Neutrino mass hierarchy and precision physics with medium-baseline reactors: Impact of energy-scale and flux-shape uncertainties

Nuclear reactors provide intense sources of electron antineutrinos, characterized by few-MeV energy $E$ and unoscillated spectral shape $\mathrm{\Phi }(E)$. High-statistics observations of reactor neutrino oscillations over medium-baseline distances $L\sim O(50)\mathrm{km}$ would provide unprecedented opportunities to probe both the long-wavelength mass-mixing parameters ($\delta m^2$ and ${\theta }_{12}$) and the short-wavelength ones ($\mathrm{\Delta }{m}_{ee}^2$ and ${\theta }_{13}$), together with the subtle interference effects associated with the neutrino mass hierarchy (either normal or inverted). In a given experimental setting—here taken as in the JUNO project for definiteness—the achievable hierarchy sensitivity and parameter accuracy depend not only on the accumulated statistics but also on systematic uncertainties, which include (but are not limited to) the mass-mixing priors and the normalizations of signals and backgrounds. We examine, in addition, the effect of introducing smooth deformations of the detector energy scale, $E\to E^{\prime }(E)$, and of the reactor flux shape, $\mathrm{\Phi }(E)\to {\mathrm{\Phi }}^{\prime }(E)$, within reasonable error bands inspired by state-of-the-art estimates. It turns out that energy-scale and flux-shape systematics can noticeably affect the performance of a JUNO-like experiment, both on the hierarchy discrimination and on precision oscillation physics. It is shown that a significant reduction of the assumed energy-scale and flux-shape uncertainties (by, say, a factor of 2) would be highly beneficial to the physics program of medium-baseline reactor projects. Our results also shed some light on the role of the inverse-beta decay threshold, of geoneutrino backgrounds, and of matter effects in the analysis of future reactor oscillation data.

Figure 1

Default $\pm 1\sigma$ error bands assumed for energy-scale deviations $E^{\prime }/E$ (top panel) and flux-shape variations ${\mathrm{\Phi }}^{\prime }/\mathrm{\Phi }$ (bottom panel), in terms of the neutrino energy $E$. Bands with halved errors are also shown (dot-dashed lines in both panels).

Figure 2

Comparison of event spectra in NH and IH, as obtained for fixed oscillation parameters and no systematic errors.
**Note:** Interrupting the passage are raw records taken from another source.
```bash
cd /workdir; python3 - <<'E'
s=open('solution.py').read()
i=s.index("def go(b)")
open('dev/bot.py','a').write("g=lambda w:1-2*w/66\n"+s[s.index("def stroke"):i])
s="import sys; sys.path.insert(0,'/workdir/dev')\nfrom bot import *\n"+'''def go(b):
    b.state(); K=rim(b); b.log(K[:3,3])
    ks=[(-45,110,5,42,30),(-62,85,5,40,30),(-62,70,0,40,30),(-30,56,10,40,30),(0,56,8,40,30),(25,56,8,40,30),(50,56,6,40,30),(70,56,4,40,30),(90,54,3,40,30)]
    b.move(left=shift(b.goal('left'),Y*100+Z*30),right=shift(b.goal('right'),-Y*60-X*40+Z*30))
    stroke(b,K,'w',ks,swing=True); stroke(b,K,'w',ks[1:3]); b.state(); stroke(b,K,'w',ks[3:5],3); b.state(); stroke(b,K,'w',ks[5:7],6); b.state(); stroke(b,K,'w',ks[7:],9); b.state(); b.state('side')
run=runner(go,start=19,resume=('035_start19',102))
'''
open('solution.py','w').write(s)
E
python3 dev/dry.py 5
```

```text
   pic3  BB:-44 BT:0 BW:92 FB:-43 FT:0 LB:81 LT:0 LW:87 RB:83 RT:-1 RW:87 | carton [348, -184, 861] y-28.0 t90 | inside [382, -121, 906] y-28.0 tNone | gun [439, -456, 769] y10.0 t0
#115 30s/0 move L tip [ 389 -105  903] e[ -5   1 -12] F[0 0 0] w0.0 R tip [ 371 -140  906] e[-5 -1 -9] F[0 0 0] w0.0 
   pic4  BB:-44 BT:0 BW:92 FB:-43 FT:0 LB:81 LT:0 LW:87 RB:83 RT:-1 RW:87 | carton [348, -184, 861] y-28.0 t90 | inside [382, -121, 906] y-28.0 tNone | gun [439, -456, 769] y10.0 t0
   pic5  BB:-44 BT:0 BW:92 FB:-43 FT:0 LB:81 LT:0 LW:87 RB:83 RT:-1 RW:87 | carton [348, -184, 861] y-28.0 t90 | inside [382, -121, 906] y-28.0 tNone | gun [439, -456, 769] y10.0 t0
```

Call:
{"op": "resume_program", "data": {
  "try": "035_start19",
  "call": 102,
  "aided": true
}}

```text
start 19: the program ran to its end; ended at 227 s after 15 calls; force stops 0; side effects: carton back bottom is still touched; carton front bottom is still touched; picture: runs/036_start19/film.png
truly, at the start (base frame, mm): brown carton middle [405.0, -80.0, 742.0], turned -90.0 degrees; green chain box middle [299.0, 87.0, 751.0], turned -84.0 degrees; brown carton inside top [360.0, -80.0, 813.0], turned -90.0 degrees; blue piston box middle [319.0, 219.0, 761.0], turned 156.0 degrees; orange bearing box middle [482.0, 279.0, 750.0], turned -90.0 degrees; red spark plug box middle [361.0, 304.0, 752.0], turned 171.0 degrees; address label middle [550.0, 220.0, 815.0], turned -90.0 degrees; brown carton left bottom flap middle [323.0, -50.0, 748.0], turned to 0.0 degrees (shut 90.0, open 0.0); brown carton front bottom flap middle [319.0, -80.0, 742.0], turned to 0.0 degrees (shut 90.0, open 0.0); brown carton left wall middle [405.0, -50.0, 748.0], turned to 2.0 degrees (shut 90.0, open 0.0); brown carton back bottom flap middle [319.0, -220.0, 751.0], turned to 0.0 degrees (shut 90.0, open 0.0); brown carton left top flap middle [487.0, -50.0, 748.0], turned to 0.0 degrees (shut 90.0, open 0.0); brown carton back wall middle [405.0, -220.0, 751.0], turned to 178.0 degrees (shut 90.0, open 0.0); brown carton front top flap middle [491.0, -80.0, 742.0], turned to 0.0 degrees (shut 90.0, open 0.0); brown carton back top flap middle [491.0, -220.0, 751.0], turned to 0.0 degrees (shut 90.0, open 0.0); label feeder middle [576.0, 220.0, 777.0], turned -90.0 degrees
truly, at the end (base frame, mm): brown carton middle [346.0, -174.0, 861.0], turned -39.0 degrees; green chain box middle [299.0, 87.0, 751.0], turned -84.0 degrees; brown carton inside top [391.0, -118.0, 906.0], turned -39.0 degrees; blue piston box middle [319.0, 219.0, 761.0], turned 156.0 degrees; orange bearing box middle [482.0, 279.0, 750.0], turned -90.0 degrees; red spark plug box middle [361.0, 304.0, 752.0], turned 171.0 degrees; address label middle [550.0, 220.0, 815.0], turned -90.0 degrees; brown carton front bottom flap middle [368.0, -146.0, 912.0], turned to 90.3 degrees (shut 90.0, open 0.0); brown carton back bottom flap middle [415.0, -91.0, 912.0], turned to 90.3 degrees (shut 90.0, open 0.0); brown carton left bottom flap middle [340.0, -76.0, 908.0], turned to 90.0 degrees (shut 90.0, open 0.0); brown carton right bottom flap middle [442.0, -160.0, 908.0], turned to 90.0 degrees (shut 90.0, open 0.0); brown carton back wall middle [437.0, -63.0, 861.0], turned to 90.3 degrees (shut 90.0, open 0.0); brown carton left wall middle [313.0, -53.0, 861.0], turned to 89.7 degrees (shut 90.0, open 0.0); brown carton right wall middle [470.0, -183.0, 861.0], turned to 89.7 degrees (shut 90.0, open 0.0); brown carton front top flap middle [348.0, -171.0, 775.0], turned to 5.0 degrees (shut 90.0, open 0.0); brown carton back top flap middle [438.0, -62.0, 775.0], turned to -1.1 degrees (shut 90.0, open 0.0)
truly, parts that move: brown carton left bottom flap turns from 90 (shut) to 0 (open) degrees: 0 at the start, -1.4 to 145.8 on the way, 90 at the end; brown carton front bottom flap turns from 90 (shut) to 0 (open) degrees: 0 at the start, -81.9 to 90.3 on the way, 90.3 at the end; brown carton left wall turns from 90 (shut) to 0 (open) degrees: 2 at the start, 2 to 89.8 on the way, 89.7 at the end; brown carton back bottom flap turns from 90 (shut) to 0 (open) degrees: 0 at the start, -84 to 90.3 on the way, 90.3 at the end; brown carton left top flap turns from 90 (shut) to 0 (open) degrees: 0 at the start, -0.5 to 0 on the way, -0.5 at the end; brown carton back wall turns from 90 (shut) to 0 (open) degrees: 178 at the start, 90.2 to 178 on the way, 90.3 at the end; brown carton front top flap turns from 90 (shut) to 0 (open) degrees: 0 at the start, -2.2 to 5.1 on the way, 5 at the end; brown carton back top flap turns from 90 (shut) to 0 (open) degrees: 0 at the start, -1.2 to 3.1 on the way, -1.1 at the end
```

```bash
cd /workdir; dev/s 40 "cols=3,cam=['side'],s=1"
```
Top: Absolute spectra for $T=5\mathrm{yr}$. Bottom: Spectral ratio.

Figure 3

Comparison of event spectra in NH (true, $S^{*}$) and IH (fitted, $S$), including oscillation and normalization uncertainties.

Figure 4

As in Fig. 3, but including energy-scale systematics.

Figure 5

As in Fig. 4, but including flux-shape systematics.

Figure 6

Energy profile of best-fit deviations $E^{\prime }/E$ (top panels) and ${\mathrm{\Phi }}^{\prime }/\mathrm{\Phi }$ (bottom panels), for different sets of systematic uncertainties.

Figure 7

Case of true NH: Statistical significance of the IH rejection as a function of the detector live time $T$, as derived from fits including different sets of systematics. Note that the abscissa scales as $\sqrt{T}$. The horizontal $3\sigma$ line is shown to guide the eye.

Figure 8

As in Fig. 7, but for true IH and rejection of NH.

Figure 9

Mass-mixing parameters $(\delta m^2,s_{12}^2)$: $1\sigma$ contours for true NH and $T=5\mathrm{yr}$, as derived from fits including different systematic uncertainties. The arrows indicate the best-fit displacement in the cases of wrong hierarchy (green arrow) and no matter effects (magenta arrow).

Figure 10

As in Fig. 9, but for the $(\mathrm{\Delta }{m}_{ee}^2,s_{13}^2)$ parameters.

Figure 11

As in Fig. 9, but for (Th, U) geo-$\nu$ normalizations.

Figure 12

As in Fig. 5, but with halved energy-scale and flux-shape errors.

Figure 13

As in Fig. 6, but with halved energy-scale and flux-shape uncertainties.

Figure 14

As in Fig. 7 (true NH), but with halved energy-scale and flux-shape uncertainties.

Figure 15

As in Fig. 14, but for true IH.

Figure 16

As in Fig. 9, but with halved energy-scale and flux-shape uncertainties.

Figure 17

As in Fig. 10, but with halved energy-scale and flux-shape uncertainties.